Brave Volunteers

Brave Volunteers

A Story by Charity

    Robots? No, they couldn't be. General Rokellin wouldn't cheat like that. He had told me, had promised me that they were normal people. Just like you and me. Normal people who had volunteered so bravely to fight in this World War III. When I saw them for the first time though, they didn't act like normal people at all. They acted stiff and...unearthly somehow.
    I'm Corporal Jenkins, an 18-year-old American boy who grew up on the plains of Iowa. General Rokellin recruited me to be his corporal. I sign his papers, file them, and send them out when it comes time. The job takes a lot of organizing and focusing and it always keeps me busy.

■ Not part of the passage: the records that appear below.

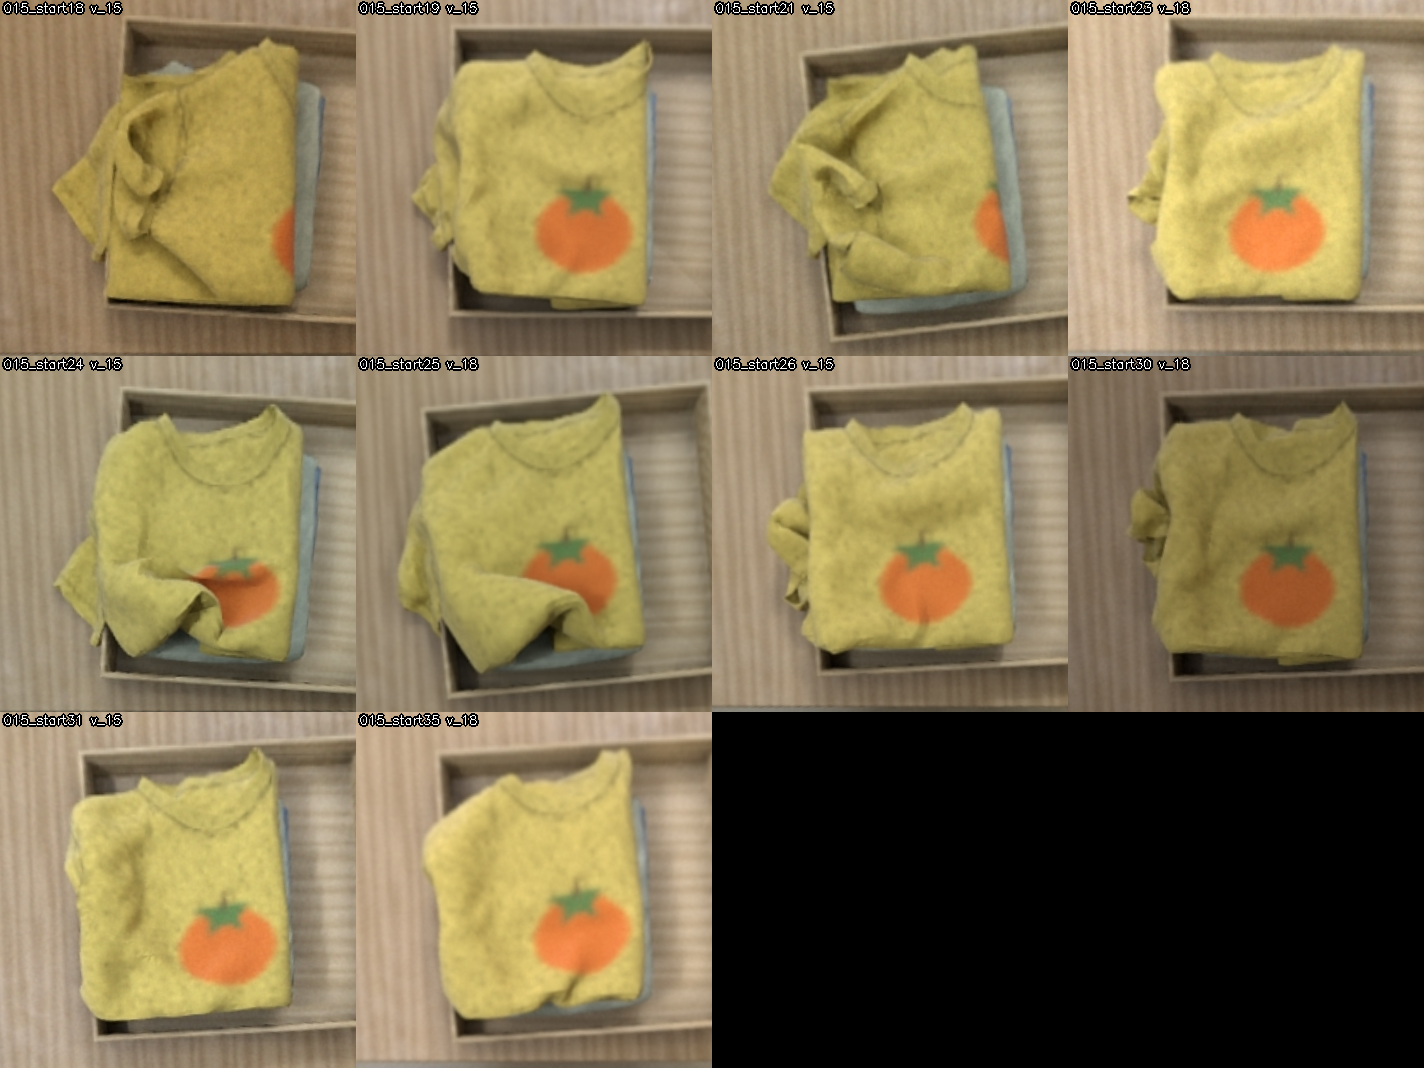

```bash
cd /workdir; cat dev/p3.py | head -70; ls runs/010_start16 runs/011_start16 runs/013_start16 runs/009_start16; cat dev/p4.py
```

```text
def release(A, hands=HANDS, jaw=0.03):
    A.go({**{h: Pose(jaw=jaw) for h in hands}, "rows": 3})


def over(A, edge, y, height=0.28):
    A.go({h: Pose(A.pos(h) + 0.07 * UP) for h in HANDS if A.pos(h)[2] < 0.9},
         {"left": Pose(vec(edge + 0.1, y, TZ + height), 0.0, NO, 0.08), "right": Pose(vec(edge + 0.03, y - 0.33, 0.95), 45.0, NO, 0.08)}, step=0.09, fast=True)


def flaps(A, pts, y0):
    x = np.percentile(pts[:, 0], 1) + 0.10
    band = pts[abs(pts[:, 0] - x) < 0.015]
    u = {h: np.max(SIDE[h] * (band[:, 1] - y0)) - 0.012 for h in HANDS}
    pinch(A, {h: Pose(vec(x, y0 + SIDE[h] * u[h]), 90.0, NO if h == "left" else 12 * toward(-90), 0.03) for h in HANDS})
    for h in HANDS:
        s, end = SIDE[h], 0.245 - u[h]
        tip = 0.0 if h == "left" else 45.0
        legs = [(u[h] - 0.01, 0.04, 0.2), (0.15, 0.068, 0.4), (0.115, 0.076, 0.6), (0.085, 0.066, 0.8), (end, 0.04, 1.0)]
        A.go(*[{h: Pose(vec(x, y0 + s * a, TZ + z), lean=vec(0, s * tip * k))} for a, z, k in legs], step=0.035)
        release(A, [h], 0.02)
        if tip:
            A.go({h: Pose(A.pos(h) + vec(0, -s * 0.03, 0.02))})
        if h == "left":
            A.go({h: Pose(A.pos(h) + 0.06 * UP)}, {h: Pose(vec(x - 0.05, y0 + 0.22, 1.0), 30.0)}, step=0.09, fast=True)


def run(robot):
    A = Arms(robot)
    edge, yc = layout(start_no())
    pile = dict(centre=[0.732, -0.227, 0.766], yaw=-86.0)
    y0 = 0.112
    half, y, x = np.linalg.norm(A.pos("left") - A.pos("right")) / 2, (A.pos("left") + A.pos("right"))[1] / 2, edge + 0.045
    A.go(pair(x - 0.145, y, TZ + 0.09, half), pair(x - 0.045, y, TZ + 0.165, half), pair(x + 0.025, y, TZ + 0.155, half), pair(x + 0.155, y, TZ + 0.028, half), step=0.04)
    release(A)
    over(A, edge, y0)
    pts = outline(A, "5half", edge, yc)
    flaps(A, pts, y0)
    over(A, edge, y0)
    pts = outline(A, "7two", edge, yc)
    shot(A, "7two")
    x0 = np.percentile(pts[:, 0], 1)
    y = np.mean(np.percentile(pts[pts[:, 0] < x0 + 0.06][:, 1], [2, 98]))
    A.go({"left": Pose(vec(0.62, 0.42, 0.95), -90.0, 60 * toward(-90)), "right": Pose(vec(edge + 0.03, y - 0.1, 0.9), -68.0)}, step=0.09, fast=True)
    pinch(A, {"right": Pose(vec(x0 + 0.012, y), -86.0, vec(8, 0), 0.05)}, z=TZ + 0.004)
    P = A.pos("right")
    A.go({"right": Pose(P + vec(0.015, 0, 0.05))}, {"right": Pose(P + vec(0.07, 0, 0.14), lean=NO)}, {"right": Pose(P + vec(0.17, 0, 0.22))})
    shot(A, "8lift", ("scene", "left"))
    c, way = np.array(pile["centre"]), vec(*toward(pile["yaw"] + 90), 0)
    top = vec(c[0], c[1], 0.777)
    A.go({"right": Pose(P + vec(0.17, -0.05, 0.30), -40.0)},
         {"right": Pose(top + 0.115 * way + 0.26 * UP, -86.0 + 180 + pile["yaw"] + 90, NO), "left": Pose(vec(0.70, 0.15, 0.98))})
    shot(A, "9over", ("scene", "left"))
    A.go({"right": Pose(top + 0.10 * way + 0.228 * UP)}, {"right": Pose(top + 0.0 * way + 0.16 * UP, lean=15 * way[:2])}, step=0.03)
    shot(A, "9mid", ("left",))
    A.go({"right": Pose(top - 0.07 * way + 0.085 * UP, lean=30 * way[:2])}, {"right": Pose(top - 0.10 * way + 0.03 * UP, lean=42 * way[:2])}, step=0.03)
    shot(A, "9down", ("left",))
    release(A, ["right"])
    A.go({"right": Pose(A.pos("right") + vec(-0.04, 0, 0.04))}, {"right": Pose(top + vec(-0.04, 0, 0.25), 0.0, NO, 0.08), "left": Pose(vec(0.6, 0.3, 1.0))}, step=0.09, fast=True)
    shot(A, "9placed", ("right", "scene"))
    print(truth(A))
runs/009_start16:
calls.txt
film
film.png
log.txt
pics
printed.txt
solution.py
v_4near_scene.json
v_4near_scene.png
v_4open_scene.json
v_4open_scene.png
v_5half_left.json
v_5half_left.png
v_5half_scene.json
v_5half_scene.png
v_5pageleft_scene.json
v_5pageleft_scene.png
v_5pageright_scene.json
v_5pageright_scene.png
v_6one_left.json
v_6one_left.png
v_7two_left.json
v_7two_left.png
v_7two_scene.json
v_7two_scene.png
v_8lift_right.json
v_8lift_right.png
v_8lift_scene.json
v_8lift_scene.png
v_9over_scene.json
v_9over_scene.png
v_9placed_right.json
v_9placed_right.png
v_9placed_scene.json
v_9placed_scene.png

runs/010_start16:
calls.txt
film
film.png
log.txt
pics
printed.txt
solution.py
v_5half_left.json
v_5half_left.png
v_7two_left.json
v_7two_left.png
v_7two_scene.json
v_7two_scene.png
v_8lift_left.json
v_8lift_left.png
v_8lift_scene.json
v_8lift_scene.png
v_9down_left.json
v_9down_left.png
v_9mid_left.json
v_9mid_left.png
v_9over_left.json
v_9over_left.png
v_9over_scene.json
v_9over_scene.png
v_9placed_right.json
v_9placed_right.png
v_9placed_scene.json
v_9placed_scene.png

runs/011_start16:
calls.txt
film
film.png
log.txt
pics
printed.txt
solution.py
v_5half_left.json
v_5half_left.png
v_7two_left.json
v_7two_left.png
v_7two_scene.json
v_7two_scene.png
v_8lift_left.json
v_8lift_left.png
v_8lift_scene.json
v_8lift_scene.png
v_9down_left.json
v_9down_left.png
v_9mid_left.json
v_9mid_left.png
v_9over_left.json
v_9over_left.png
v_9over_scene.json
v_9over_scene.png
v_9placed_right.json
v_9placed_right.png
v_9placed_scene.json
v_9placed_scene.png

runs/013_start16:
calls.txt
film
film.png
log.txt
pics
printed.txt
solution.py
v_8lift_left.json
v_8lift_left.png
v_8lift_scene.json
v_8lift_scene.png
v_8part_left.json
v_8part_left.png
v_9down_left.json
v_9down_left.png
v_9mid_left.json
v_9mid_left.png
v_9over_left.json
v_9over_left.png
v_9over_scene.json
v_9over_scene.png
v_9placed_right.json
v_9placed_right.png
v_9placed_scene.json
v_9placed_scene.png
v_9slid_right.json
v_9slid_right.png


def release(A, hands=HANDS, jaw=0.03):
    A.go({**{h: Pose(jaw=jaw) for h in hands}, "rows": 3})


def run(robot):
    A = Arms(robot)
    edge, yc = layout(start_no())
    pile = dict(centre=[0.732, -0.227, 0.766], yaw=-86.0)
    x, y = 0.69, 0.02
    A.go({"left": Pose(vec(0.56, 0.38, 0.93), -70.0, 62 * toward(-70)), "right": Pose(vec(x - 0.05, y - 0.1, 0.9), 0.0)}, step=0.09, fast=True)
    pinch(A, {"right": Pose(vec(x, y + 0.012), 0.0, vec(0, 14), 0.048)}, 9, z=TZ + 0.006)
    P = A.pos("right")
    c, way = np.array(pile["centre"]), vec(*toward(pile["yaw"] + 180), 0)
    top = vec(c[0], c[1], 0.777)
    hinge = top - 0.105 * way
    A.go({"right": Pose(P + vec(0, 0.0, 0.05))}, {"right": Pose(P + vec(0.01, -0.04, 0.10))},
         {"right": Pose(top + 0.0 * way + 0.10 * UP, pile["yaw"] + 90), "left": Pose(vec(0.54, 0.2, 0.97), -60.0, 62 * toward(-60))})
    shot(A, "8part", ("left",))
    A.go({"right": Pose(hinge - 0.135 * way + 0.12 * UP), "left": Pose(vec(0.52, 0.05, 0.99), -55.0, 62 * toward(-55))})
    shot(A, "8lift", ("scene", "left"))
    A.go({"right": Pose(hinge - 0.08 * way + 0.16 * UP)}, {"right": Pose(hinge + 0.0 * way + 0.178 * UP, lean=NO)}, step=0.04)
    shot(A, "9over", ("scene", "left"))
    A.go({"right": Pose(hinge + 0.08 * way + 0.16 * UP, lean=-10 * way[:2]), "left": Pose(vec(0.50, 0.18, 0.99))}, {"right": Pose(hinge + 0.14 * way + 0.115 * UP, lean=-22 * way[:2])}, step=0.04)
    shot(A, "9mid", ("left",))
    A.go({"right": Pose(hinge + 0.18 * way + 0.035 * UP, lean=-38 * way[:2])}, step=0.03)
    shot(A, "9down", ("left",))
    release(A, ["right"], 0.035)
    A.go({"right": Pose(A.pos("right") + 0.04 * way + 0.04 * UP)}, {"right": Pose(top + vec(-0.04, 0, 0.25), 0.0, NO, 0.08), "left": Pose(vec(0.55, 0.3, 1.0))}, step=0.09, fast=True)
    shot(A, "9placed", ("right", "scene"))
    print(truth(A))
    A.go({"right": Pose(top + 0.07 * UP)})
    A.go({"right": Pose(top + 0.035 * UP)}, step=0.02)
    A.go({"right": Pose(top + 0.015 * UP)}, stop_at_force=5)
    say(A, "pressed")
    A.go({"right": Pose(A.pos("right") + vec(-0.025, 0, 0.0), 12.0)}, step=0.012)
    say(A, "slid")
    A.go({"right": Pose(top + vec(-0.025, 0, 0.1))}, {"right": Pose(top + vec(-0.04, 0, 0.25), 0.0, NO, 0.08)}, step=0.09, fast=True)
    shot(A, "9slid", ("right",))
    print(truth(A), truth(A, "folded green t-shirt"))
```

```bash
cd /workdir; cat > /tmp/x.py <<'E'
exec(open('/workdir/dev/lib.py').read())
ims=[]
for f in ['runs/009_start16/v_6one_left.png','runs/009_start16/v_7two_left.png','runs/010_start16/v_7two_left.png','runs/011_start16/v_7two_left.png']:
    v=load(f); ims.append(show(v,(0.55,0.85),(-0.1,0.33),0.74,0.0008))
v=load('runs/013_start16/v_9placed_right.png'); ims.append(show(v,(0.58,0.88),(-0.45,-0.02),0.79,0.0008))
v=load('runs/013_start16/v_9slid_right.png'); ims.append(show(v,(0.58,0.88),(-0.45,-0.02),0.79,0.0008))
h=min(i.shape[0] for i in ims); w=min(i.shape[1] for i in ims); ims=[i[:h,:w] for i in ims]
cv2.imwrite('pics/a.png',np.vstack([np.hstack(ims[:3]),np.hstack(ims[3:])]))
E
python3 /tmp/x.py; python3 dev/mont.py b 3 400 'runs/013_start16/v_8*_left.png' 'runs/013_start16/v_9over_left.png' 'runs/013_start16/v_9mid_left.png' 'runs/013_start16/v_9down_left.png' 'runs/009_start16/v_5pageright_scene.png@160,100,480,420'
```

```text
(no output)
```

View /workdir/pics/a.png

    I live in a small tent made with iron posts and a green stiff fabric that keeps no warmth in at all. The General lives in a tent next to me. In my tent is a small, fold-out cot with a slim pillow on top of it. I also have a crudely made metal crate filled with my few belongings.

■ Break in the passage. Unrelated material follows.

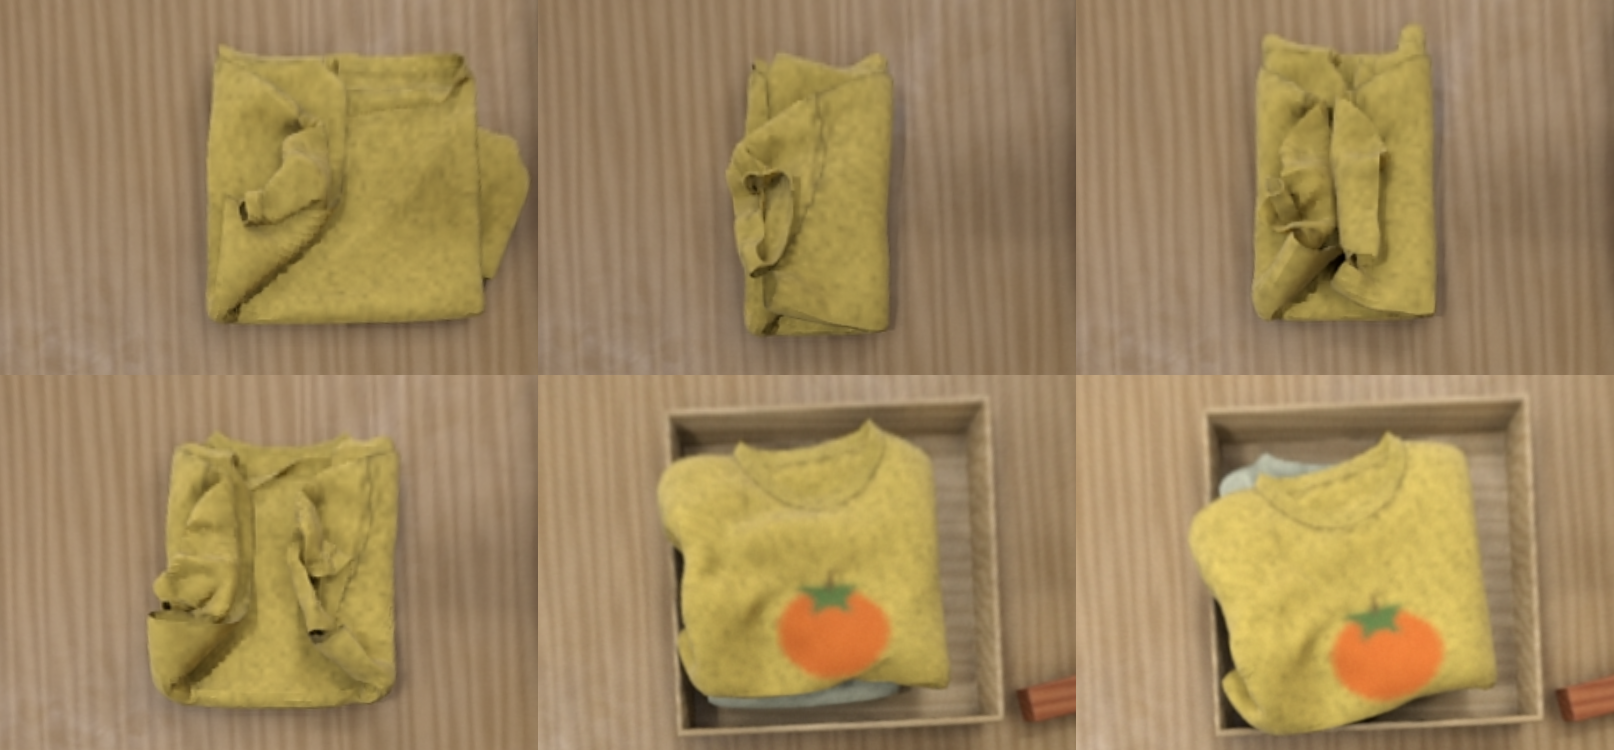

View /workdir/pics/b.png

    "Corporal Jenkins!" General Rokellin roared out at me as he walked into my tent.
    I stopped writing and looked up at him, "Yes, General?"
    "You will address me as General Rokellin corporal. You will also salute me when I enter your tent," he stated firmly.
    "Yes sir, General Rokellin. What do you need me for sir? I am in the middle of my leisurely break and..."
    He cut me off, "Corporal! When i have need of you, you will come. Understood?"
    "Understood perfectly, sir," I said, and added a salute to try and calm him down.
    "Come with me, Corporal."
    I looked at my paper and worn out pencil longingly and left. I love to write each night to keep a record of each day to look back on. I closed the door behind me and followed each step the General made.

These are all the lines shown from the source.